May 23–The arrow-shaped Mauna Lani Bay Hotel &Bungalows, a Hawaii island fixture for nearly four decades, will close this fall for a $100 million renovation triggering temporary layoffs for about 400 employees.

Layoffs will begin Oct. 1 to make way for about 14 months of renovations — the most extensive undertaken since the property was developed by a subsidiary of Tokyu Corp. Noboru Gotoh, former chairman of Tokyu Corp., opened Mauna Lani Bay Hotel &Bungalows in February 1983 at a cost of $71 million.

In August the 32-acre oceanfront property was sold for estimated $225 million to DiamondHead Land, a joint venture between San Francisco-based ProspectHill Group and Hawaii-based hotel executive Pat Fitzgerald, and another major institutional investor. They agreed to the purchase on the same day a two-year International Longshore and Warehouse Union contract was ratified.

Thanks to that contract, all 400 associates, a majority belonging to ILWU Local 142, will be recalled at the same tenure and benefits upon the resort's reopening, which is slated for fall 2019. In the interim, Fitzgerald said, employees are eligible for unemployment benefits, and the "company has committed to helping associates find alternate employment."

While the short-term repercussions of the renovations aren't necessarily good for workers, over the longer term visitor industry players say they are expected to fuel upward repositioning for the resort and the island's Kohala Coast. The ownership and development group has selected California-based Auberge Resorts Collection, a luxury hotel management company, to make its Hawaii debut managing the property.

"We have a budget in excess of $100 million," DiamondHead Land partner Pat Fitzgerald said ahead of today's announcement disclosing the renovation plans. "Some of it is going into deferred maintenance, but the majority is going into enhancing the hotel and creating amazing experiences.

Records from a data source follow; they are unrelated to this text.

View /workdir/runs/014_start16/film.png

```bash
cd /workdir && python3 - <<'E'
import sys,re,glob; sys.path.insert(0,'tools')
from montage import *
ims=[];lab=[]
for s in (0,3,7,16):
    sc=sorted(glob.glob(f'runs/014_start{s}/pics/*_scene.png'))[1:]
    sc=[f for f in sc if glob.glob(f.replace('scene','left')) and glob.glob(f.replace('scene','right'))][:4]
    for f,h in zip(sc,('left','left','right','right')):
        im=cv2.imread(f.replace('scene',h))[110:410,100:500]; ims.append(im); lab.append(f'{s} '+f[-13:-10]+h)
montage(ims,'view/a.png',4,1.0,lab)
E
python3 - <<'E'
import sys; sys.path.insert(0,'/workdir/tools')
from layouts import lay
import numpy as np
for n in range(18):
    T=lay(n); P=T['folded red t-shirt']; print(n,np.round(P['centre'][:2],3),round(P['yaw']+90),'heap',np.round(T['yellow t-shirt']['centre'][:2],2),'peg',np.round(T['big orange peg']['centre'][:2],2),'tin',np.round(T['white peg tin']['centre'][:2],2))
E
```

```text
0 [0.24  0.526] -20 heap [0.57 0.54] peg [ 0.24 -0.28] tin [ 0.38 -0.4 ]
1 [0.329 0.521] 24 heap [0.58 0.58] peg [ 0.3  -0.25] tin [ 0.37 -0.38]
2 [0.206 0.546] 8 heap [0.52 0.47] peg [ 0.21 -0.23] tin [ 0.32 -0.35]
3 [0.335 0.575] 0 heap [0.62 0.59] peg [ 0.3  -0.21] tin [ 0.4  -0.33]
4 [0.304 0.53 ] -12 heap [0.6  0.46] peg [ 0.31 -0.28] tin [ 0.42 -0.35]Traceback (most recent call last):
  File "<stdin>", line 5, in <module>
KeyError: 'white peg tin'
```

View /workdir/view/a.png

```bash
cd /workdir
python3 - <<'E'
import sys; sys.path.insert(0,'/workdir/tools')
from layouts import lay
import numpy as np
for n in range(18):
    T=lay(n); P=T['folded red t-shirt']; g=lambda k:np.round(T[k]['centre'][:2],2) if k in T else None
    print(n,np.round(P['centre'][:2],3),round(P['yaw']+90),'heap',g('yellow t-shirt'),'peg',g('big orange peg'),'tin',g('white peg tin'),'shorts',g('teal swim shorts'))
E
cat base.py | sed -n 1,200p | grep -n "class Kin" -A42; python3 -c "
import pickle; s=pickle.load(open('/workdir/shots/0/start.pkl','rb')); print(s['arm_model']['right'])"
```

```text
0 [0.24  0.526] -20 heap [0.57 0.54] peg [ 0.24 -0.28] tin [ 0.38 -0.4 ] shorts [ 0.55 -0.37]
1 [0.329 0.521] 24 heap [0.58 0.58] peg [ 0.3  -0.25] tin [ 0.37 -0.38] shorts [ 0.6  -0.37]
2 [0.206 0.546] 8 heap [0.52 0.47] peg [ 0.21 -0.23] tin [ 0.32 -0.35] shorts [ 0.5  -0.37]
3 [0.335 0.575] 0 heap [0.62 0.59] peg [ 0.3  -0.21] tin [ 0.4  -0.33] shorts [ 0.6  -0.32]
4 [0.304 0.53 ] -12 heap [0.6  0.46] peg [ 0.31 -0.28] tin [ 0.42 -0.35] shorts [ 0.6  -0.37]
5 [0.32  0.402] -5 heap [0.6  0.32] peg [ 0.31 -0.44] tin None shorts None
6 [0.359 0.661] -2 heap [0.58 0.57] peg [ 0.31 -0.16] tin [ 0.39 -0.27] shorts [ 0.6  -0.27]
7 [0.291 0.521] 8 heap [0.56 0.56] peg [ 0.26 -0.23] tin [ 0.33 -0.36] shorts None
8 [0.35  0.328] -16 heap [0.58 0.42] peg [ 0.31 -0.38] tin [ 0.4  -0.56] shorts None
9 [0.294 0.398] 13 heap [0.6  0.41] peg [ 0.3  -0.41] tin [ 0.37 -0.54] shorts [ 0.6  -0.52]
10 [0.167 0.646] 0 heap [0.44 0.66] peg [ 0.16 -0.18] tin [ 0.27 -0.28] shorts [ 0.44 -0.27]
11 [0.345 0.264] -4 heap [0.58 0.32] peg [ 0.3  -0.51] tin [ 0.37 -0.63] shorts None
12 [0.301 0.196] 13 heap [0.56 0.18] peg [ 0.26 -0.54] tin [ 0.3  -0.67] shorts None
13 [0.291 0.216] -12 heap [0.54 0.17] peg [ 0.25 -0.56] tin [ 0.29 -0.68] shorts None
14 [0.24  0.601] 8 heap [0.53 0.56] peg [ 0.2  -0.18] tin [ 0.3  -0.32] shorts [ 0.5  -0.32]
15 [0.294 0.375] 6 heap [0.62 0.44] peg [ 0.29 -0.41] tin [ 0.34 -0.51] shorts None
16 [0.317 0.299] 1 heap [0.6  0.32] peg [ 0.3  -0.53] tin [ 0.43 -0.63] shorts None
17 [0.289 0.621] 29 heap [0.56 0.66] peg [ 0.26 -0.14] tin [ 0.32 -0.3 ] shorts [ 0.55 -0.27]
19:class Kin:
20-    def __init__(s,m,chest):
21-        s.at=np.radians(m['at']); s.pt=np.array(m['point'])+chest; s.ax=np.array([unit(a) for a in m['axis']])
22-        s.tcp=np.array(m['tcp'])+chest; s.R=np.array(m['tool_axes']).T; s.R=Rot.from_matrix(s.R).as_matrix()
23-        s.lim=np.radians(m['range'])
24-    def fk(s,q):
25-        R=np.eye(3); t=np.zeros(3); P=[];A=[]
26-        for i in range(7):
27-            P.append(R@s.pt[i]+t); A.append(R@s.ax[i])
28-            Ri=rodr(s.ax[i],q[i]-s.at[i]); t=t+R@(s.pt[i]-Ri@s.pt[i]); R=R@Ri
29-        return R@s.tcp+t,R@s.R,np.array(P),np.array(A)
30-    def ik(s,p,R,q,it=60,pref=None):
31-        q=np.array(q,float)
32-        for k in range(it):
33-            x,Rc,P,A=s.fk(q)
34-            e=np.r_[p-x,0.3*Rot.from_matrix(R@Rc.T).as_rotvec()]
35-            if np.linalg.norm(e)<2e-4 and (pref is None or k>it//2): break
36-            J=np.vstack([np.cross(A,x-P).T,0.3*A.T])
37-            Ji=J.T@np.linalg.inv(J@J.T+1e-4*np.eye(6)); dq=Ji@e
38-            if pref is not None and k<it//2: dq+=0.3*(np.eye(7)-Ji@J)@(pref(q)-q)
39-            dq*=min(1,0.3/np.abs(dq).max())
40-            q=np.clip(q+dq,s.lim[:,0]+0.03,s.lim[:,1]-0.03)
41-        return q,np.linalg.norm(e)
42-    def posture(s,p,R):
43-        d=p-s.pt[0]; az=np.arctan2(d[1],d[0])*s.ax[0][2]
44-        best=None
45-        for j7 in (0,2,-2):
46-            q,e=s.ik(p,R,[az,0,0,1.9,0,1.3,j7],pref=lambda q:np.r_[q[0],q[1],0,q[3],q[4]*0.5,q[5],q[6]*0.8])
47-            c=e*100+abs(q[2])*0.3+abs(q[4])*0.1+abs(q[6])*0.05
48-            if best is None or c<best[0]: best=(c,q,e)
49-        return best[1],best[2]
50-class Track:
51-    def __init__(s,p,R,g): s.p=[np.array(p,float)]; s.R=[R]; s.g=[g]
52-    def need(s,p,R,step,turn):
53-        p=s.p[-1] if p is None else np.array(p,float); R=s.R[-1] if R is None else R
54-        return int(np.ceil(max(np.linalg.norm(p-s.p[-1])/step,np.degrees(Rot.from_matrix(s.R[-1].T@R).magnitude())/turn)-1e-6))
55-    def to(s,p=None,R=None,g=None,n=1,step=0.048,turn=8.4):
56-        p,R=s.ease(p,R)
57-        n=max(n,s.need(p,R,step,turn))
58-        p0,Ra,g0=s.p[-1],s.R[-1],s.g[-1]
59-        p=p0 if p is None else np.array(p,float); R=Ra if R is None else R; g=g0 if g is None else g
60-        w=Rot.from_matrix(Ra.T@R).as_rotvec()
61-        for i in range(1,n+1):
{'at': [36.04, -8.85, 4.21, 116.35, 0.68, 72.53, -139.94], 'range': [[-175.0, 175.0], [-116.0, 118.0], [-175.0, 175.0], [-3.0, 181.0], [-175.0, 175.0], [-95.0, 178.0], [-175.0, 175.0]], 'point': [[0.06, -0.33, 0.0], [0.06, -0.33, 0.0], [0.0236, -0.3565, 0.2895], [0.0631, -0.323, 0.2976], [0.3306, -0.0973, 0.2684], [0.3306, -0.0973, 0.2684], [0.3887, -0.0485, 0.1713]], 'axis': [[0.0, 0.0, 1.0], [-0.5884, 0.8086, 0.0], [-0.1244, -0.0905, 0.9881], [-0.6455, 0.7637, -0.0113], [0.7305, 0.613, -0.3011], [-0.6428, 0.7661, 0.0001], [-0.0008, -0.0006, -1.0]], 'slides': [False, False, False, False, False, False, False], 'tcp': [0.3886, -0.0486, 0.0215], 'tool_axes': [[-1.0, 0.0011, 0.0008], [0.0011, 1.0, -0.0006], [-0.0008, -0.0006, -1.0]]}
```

We'll also be adding 10 to 12 new suites to the ocean front of the arrowhead."

Fitzgerald said guest rooms will be overhauled, new pools will be added and renovations will take place at the Canoe House and the Bay Terrace Restaurant, which will be transformed into a three-meal restaurant with a bar.

Upon completion of the renovations, the resort will be among the top hotels in Hawaii, said Chris White, Auberge Resorts Collection's senior director of regional marketing and sales. The property's competitive set will include brands like Four Seasons, Montage and Ritz-Carlton, White said.

Auberge is expected to draw from its strong concentration of customers from the U.S. West, the core visitor market for Hawaii's visitor industry.

"There hasn't been a new brand on the Kohala Coast for a long time," Fitzgerald said. "We think Auberge will bring excitement to the Kohala Coast."

The level of investment will certainly draw atten-tion, said Keith Vieira, principal of KV &Associates, Hospitality Consulting, who estimates that the property's renovation and purchase costs equate to spending in the neighborhood of $1 million a room, not including additional closure costs.

"It's a substantial investment, one of the larger ones in the state," Vieira said. "But I expect that they will come out ahead. Their neighbor is the Four Seasons Resort Hualalai, which can fetch average daily rates of over $1,200 a night. I don't think they will get that at first, but over time they might be able to get it once they add resort programming."